Para criar bebés atendiendo a sus necesidades básicas, es indispensable reconocer la naturaleza del bebé humano. Para ellos necesitamos observarlos,  y partir de una confianza genuina en su comportamiento. Y también fundirnos en la fusión, donde viviremos como propias las sensaciones primitivas de nuestros bebés, permitiéndonos regresiones, que tienen muy mala prensa pero que son indispensables durante el puerperio.

Debemos autorizarnos, incluso, a que surja con claridad (lo) que una misma ha sido. Puede parecer aterrador que estas vivencias aparezcan si no han sido agradables, pero, como hemos dicho antes, en el cuerpo del bebé aparece indefectiblemente el alma de la mamá, y el alma no registra el tiempo. Puede manifestarse alguna situación del presente, como  así  una vivencia muy antigua.

Criar un bebé real es también revivir el bebé que hemos sido.

¿Qué sucede cuando las madres crían a sus bebés guiadas por los consejos y recetas recibidas, desatendiendo sus sensaciones viscerales? Sencillamente, la sombra aparece en manifestaciones molestas, llantos desmedidos, y protestas dignas de bebés que decidieron hacerse notar.

Somos una sociedad en extremo violenta con nuestra cría. Insistimos en desatender los reclamos naturales de los bebés que dependen en forma exclusiva del cuidado de los adultos.

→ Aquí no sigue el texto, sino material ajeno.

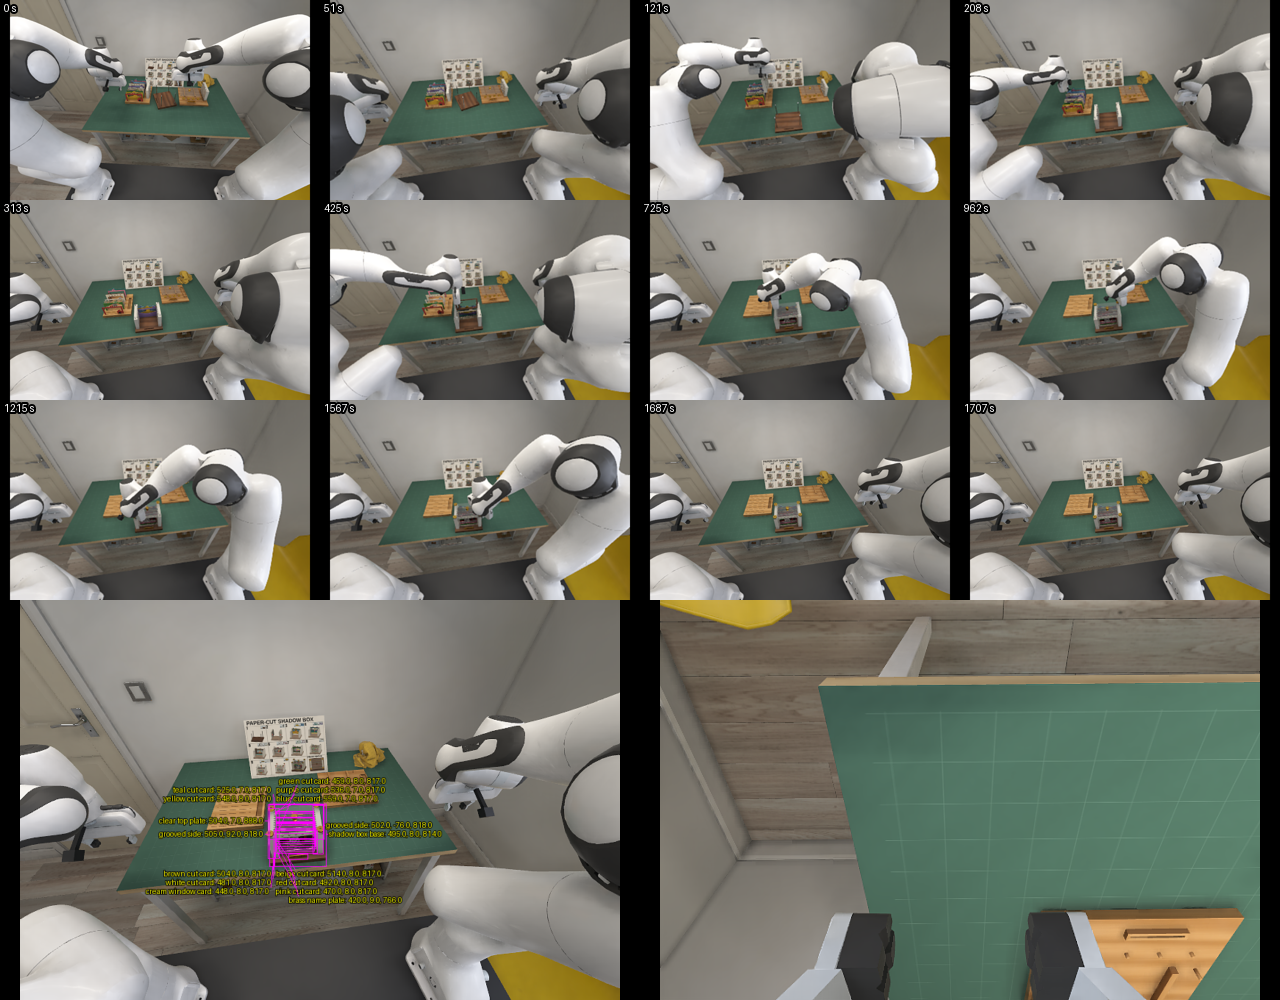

Un bebé humano no tiene ninguna autonomía con su cuerpo. Al nacer ni siquiera sostiene la cabeza; logra el desplazamiento recién a los nueve meses… Por lo tanto están a merced de nuestras caprichosas ideas modernas.

Las madres suelen ser acusadas de “sobreprotectoras” y son desprestigiadas en el rol maternante cuando tienen el coraje de mantener al bebé sobre el cuerpo.

El temor familiar y social supone que el bebé acostumbrado a permanecer en contacto corporal con la madre no podrá en el futuro “acostumbrarse” a prescindir del contacto físico. Es un pensamiento lineal y sumamente infantil.

Si un bebé padece la ausencia de una necesidad básica, crecerá reclamando eternamente eso que no obtuvo. Como les ocurre a las personas que han atravesado la guerra y el hambre cuando, al modificarse su situación real, e incluso convirtiéndose en individuos ricos y poderosos, experimentan siempre una sensación primaria de hambre y pérdida.   Un señor de 92 años, que pasó la guerra en Europa del Este, sigue comiendo las miguitas que todos dejamos en nuestros platos.

Un niño no sostenido en lo corporal buscará eternamente el contacto compulsivo. Un niño no amado reclamará amor por doquier y siempre se sentirá poco satisfecho.

Por el contrario, cuando un bebé es respetado en sus necesidades, luego traspasa y evoluciona. En la medida en que su seguridad sea más fuerte, más coraje y ansias tendrá de explorar el mundo externo.

Recordemos que nadie pide lo que no necesita.”

De: *Laura Gutman, “La maternidad y el encuentro con la propia sombra”, Editorial  Del nuevo extremo. (Año 2003)

Leído en: PadresMúltiples-GrupodeApoyo

PD:  Al margen de otras lecturas sobre el tema “bebés”, ésta me recordó aquel libro “El grito primal” de Arthur Janov.  Con tiempo, veré de compartir algunos de sus conceptos. ¿Algun@ lo leyó? Saludos!